Dipyridylamine-based Fluorescent Sensors And Supramolecular Coordination Assemblies

Ligands containing multiple dipyridylamine units have strong coordination properties to form various novel supramolecular structures, thus they have attreacted extensive interest in the area of supramolecular and cooridination chemistry. In this thesis, a series of novel ligands containing multiple dipyridylamine units were designed and utilized as metal cation sensors and solid state luminescence of their coordination compounds are investigated.In Chapter 2, the ligands were synthetized by facile necleophilic reactions, Goldberg coupling reactions and Sonogashira coupling reactions.In Chapter 3, fluorescent sensors 1 and 2 were developed for Cu2+. Considering the excellent coordination ability of 2,2'-dipyridylamine (2,2'-DPA) and the strong fluorescence of anthracene (AN), one or two AN units were introduced to a 2,2'-DPA platform. Both of them exhibit strong emissions in solution with the quantum yields of 0.64 and 0.63, respectively.

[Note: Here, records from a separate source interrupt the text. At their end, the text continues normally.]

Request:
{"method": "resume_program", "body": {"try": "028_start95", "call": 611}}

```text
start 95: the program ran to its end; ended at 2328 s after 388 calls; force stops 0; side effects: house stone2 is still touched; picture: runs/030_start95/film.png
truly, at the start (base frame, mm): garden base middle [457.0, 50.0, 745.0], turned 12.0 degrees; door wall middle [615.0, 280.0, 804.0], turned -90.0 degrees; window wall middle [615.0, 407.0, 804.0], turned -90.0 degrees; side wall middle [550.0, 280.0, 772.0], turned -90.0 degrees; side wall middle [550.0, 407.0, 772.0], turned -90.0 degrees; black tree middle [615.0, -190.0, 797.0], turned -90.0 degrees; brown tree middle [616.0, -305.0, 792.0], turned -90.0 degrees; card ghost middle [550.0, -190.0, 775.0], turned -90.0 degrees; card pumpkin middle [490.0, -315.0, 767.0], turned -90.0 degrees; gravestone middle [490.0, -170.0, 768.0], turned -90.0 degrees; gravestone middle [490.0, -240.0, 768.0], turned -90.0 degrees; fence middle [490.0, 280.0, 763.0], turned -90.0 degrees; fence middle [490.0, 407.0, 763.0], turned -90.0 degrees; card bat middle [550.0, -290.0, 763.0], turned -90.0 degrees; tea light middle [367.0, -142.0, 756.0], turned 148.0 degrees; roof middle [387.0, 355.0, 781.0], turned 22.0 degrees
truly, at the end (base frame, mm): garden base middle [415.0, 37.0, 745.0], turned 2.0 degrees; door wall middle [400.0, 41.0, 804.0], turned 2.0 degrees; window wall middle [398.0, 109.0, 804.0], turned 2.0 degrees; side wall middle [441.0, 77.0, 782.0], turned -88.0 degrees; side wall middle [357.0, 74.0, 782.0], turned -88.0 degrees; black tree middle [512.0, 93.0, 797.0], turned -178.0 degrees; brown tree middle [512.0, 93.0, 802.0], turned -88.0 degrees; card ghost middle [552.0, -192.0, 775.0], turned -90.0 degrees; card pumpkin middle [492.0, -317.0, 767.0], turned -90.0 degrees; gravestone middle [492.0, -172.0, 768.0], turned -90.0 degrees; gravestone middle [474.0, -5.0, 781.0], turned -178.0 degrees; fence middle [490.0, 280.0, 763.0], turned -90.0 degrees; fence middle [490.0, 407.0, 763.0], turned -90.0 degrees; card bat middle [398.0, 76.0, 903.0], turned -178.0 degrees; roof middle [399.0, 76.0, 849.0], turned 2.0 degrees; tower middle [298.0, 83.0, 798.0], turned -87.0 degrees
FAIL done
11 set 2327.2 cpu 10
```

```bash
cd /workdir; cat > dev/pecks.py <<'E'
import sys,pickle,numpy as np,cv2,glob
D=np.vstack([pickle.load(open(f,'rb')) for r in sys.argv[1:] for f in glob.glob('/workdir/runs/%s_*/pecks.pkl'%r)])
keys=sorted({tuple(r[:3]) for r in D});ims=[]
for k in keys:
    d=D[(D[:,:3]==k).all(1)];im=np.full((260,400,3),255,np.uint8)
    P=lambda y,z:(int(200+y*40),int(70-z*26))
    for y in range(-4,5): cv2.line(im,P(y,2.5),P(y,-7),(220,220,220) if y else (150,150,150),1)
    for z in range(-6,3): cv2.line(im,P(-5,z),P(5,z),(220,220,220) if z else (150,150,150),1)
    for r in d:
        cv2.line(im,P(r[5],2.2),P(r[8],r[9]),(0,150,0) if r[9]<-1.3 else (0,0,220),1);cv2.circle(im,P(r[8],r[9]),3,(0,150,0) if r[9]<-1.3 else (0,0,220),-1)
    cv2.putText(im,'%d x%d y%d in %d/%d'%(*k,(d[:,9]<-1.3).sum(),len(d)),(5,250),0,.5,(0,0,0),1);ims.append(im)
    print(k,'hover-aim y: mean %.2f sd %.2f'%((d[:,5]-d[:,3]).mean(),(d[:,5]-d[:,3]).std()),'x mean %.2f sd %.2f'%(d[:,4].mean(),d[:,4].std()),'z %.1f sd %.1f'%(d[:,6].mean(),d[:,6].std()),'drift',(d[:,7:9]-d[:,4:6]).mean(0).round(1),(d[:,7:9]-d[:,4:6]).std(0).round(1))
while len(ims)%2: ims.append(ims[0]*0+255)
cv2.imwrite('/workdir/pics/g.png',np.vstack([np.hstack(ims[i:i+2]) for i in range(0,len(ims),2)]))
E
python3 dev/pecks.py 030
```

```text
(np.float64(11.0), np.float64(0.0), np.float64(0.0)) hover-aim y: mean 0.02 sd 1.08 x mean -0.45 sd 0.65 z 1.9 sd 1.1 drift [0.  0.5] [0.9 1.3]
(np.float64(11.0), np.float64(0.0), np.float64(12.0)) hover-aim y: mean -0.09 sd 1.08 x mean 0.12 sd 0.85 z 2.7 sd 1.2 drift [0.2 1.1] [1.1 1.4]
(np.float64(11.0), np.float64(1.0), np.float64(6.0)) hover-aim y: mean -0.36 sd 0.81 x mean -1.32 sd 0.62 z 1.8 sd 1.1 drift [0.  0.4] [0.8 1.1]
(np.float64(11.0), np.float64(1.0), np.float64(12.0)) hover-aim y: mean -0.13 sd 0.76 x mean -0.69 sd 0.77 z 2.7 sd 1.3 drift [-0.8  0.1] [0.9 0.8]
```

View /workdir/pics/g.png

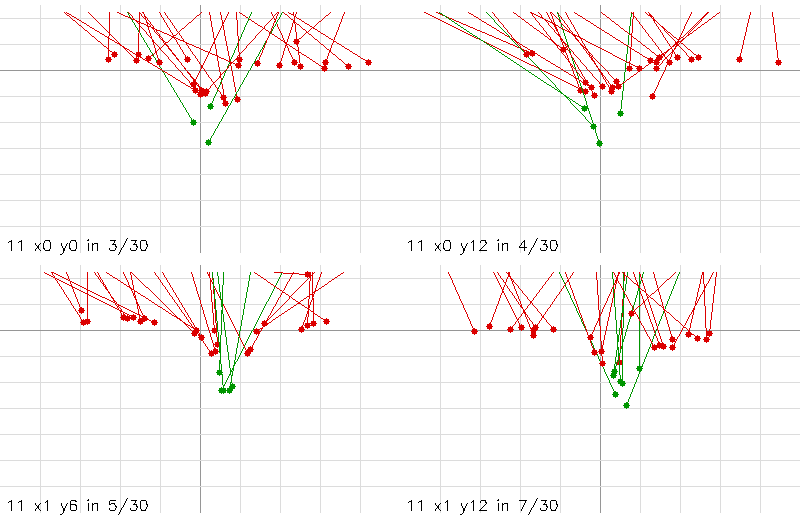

Upon sensing Cu2+, both of 1 and 2 show almost quantitative fluorescence quenching, showing good selectivity and sensitivity, with the detection limits of 3.89×10-7 and 6.41×10-1 M, respectively.In Chapter 4, a novel ligand bis(4,4'-dipyridylaminophenylene)butadiyne (L) were used to synthesize three coordination polymers, [Cd2L2Cl4]n·3nDMF·3nH2O(C1), [CdLBr2]n(C2) and [Cd6L3(SO4)6]n·4nMeCN (C3) by solvothermal method. Single-crystal X-ray diffraction analyses revealed that the free ligand may present two different conformations due to the flexibility of the butadiyne unit. In complexes C1 and C3, the ligand molecules are linked by metal atoms, affording 3D supramolecular structures. It is noteworthy that complex C3 contains interesting infinite{Cd6(SO4)6}∞chains. Complex C2 exhibits a 2D network structure. The solid state photoluminescence properties of the free ligand and all the complexes were investigated at room temperature. The emission maxima vary within the wavelength range of 420-515 nm. It can be expected that design and utilization of similar tetrapyridyl ligands with the diacetylene unit connected to the pyridine rings is a practical approach to extend the aromatic systems, and thus tune the fluorescence wavelength and intensity.